MIGNON is a workflow for the analysis of RNA-Seq experiments, which not only efficiently manages the estimation of gene expression levels from raw sequencing reads, but also calls genomic variants present in the transcripts analyzed. Moreover, this is the first workflow that provides a framework for the integration of transcriptomic and genomic data based on a mechanistic model of signaling pathway activities that allows a detailed biological interpretation of the results, including a comprehensive functional profiling of cell activity. MIGNON covers the whole process, from reads to signaling circuit activity estimations, using state-of-the-art tools, it is easy to use and it is deployable in different computational environments, allowing an optimized use of the resources available.

Author summary

Currently, RNA massive sequencing RNA-seq is the most extensively used technique for gene expression profiling in a single assay. The output of RNA-seq experiments contains millions of sequences, generated from cDNA libraries produced by the retro-transcription of RNA samples, that need to be processed by computational methods to be transformed into meaningful biological information. Thus, a number of bioinformatic workflows and pipelines have been proposed to produce different types of gene expression measurements, including in some cases, functional annotations to facilitate biological interpretation. While most pipelines focus exclusively on transcriptional data, the ultimate activity of the resulting gene product also depends critically on its integrity.
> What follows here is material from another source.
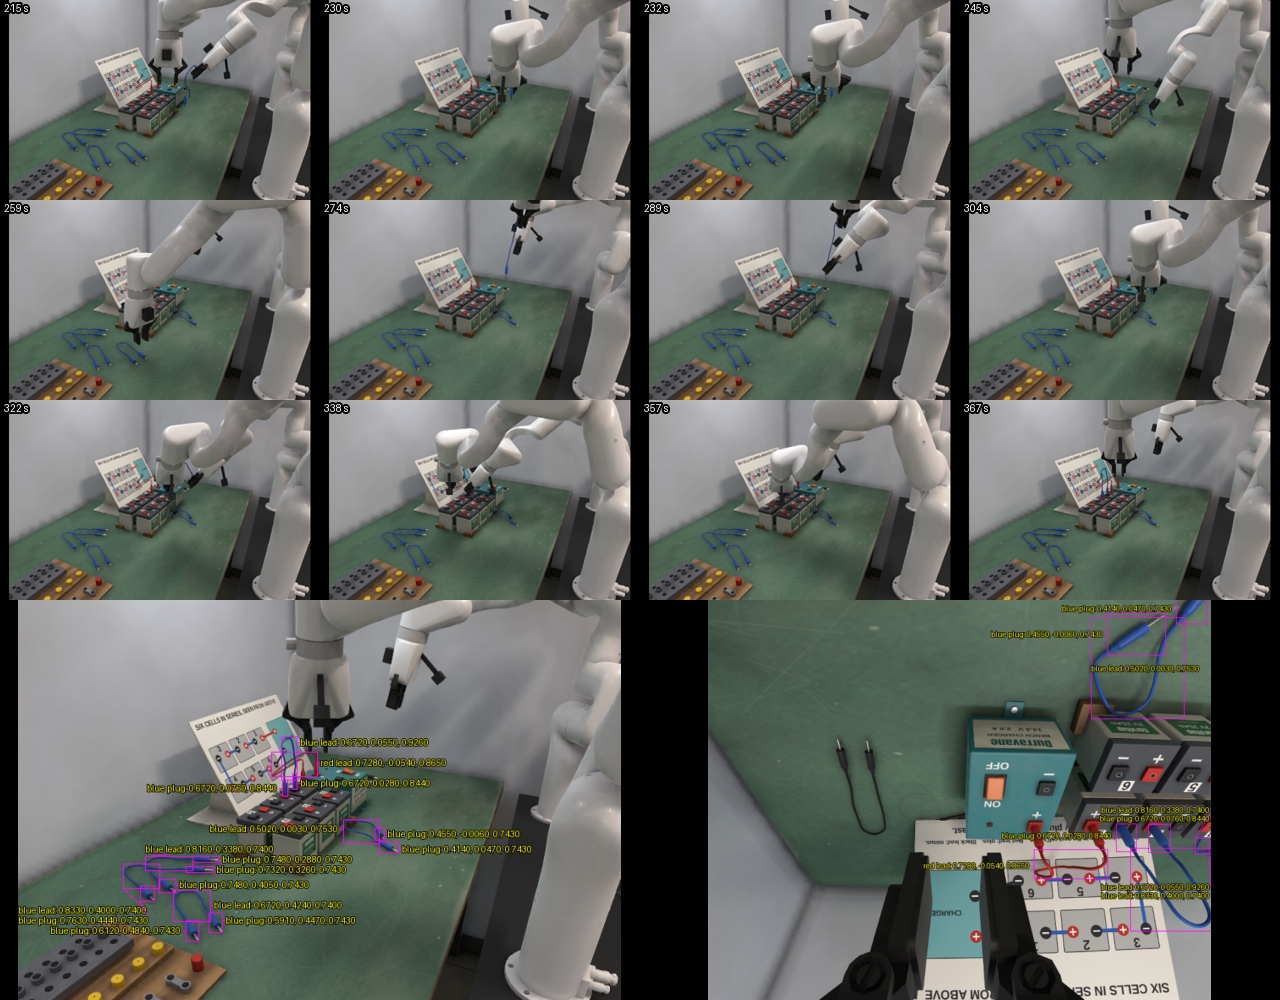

Although traditional hybridization-based transcriptomics methodologies (microarrays) miss this information, RNA-seq data also contains information on variants present in the transcripts that can affect the function of the gene product, which is systematically ignored by current RNA-seq pipelines. MIGNON is the first workflow able to perform an integrative analysis of transcriptomic and genomic data in the proper functional context, provided by a mechanistic model of signaling pathway activity, making thus the most of the information contained in RNA-Seq data. MIGNON is easy to use and to deploy and may become a valuable asset in fields such as personalized medicine.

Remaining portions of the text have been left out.